On May 15, General Paul Gerard, commander of the Eighth French Army Corps, arrived with three companies of infantry and a band of musicians to decorate Rickenbacker, Jimmy Meissner, and David Peterson with the Croix de Guerre for their feats. The medal would also be presented posthumously to Charles Chapman and to Jimmy Hall, listed as “missing.” Prior to the ceremony there was much teasing within the ranks of the 94th Aero about the French custom of kissing the cheeks of the honoree after pinning the medal on him. The recipients were said to have shaved their faces carefully and powdered their cheeks with talc in anticipation of this practice, but General Gerard was short, and Rickenbacker intended to stand on his tiptoes to avoid the kiss. However, to everyone’s surprise, Gerard presented the medals with a handshake and a proper salute.13
By this time the international press had begun to immortalize Allied pilots throughout the world, doubtless to the detriment of the many brave infantry officers and others in the combat arms who endured almost unbelievably frightful conditions on the front lines. But the pilots were novel—“knights of the air” was an expression often used to describe them. Besides, they were available for interviews and photographs in relatively comfortable quarters, in contrast to the grimy infantrymen, who lived day and night at the very dangerous front.
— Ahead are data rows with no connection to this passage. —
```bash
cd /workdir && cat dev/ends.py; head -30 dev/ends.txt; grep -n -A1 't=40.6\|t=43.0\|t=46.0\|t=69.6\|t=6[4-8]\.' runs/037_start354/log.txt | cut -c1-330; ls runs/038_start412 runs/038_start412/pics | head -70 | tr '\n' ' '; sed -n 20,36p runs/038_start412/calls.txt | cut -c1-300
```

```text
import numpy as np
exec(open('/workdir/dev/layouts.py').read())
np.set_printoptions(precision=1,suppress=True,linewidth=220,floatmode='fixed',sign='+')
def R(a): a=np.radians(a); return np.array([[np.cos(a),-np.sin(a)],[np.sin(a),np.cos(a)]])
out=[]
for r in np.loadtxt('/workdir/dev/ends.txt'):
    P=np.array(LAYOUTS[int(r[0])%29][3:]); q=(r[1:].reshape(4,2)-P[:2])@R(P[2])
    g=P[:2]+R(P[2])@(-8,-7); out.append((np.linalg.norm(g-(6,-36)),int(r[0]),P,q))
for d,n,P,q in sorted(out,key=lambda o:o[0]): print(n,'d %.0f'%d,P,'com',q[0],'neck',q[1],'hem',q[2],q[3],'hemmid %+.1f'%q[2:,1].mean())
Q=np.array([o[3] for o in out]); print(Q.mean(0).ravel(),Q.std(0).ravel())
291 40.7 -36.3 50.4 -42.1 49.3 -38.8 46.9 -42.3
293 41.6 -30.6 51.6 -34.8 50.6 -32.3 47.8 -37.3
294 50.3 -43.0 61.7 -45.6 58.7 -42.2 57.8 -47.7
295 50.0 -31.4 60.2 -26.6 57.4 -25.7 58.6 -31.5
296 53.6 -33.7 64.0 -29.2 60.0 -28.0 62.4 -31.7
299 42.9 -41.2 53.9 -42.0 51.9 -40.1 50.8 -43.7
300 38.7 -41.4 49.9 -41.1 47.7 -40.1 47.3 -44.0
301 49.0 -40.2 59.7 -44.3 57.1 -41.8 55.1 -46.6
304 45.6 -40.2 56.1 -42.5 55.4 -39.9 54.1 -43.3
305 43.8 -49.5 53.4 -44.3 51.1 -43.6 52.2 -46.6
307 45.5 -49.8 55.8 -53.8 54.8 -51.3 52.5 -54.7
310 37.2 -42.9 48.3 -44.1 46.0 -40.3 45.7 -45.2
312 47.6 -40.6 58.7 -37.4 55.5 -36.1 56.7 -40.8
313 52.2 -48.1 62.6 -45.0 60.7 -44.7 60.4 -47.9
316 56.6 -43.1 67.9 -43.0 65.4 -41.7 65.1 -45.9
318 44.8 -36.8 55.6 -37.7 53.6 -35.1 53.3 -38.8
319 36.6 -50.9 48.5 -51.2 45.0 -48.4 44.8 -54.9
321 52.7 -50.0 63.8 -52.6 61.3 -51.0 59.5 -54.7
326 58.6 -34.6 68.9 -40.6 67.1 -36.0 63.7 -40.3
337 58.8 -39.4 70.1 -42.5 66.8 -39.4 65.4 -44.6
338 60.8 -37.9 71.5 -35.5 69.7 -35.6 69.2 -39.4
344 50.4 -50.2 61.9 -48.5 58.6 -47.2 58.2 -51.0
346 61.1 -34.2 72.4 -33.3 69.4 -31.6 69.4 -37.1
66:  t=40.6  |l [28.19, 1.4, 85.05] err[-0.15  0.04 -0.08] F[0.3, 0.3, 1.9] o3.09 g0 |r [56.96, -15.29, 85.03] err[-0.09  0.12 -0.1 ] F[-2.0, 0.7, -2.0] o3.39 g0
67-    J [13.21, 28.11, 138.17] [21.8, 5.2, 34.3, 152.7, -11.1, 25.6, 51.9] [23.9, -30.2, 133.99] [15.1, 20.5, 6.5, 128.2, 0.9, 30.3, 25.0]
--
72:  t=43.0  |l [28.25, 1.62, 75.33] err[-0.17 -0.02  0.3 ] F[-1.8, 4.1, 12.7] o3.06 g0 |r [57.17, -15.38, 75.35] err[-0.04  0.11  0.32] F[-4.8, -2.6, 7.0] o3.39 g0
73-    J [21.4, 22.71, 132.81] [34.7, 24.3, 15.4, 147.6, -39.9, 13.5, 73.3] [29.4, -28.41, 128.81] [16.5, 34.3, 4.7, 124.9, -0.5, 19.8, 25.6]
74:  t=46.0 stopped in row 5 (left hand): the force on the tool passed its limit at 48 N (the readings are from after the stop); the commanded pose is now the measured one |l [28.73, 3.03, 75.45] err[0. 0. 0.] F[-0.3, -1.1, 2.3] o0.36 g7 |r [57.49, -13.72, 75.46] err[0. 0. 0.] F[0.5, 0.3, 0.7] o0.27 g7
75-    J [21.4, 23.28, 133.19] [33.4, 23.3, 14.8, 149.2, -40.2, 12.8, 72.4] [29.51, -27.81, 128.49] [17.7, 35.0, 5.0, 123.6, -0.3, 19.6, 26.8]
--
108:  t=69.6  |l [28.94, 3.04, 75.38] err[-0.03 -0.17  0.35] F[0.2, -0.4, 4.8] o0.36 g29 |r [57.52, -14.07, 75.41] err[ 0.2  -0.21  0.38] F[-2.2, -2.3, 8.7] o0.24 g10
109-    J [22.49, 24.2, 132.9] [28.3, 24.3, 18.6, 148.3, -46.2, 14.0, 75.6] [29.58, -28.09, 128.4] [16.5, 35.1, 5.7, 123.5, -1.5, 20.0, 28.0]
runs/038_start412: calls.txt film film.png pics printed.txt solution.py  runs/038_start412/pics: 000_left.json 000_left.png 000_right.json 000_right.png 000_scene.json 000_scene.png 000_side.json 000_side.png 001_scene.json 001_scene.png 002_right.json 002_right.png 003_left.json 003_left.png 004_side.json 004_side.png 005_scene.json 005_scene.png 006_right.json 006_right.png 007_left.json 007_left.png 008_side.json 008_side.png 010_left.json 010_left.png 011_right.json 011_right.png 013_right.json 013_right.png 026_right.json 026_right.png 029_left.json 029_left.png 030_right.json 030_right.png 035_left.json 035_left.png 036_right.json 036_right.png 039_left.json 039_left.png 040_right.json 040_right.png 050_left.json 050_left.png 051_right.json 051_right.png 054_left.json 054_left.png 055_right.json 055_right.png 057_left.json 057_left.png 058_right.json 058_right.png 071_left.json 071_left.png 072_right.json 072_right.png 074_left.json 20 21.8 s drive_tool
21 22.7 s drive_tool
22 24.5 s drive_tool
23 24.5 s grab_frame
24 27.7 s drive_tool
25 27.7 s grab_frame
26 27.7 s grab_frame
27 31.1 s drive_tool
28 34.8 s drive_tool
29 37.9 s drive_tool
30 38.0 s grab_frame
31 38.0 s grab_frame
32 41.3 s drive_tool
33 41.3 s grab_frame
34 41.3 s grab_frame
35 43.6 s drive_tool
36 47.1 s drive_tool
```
The day after Hall’s disappearance, Eddie was named to replace him as commander of Number 1 Flight, a position for which he felt completely inadequate but knew he’d somehow have to measure up.
On May 19 Rickenbacker, in his role as flight lead
er, was instructing a new man, Lieutenant Walter Smythe of New York. They made a full patrol along the front lines and, finding no action, crossed over into Germany. Near Verdun Rickenbacker spotted a German Albatros below and pounced, but he missed his shots and the two-seater fled.
Fuming at himself, Rickenbacker made for home, but just as they crossed the front lines the Albatros appeared again, headed into Allied territory to take pictures. Incensed by the German’s insolence, Rickenbacker prepared to cut him off, but the German pilot was alerted and began his escape for a second time. When Rickenbacker looked around for Smythe he was nowhere to be found. Aghast that he might have lost his young charge, Rickenbacker glumly headed for home, where he would receive perhaps the hardest blow of his entire experience in the war. Much of the squadron was standing outside the hangar, talking in low tones, as he came in to land.
Raoul Lufbery had just been killed.
Smythe, it turned out, was safe and sound after an emergency landing at an aerodrome not far away, having developed engine problems while Rickenbacker was chasing the Albatros. But earlier that morning, not long after Eddie and Smythe had taken off, a large enemy observation aircraft appeared over the field from the direction of St.-Mihiel.
The plane, which was said to have been armored, and with multiple machine guns, was possibly a Gotha twin-engine bomber.c The only 94th Aero Squadron aviators available as the enemy plane lumbered brazenly over the airfield were Major Huffer, the commander, and a pilot named Oscar J. Gude, a wealthy New York–born, Viennese-trained pianist, widely thought to be a coward. Huffer and Gude took off in pursuit of the German, but Huffer was forced to return with engine trouble. Gude rose to the German’s altitude of approximately 2,000 feet and attacked but, much to the dismay of the spectators below, he shied so far away from the enemy machine as to be ineffective, at the same time expending all of his ammunition. The enemy pilot then began a long, wide turn and started a shambling retreat back toward Germany.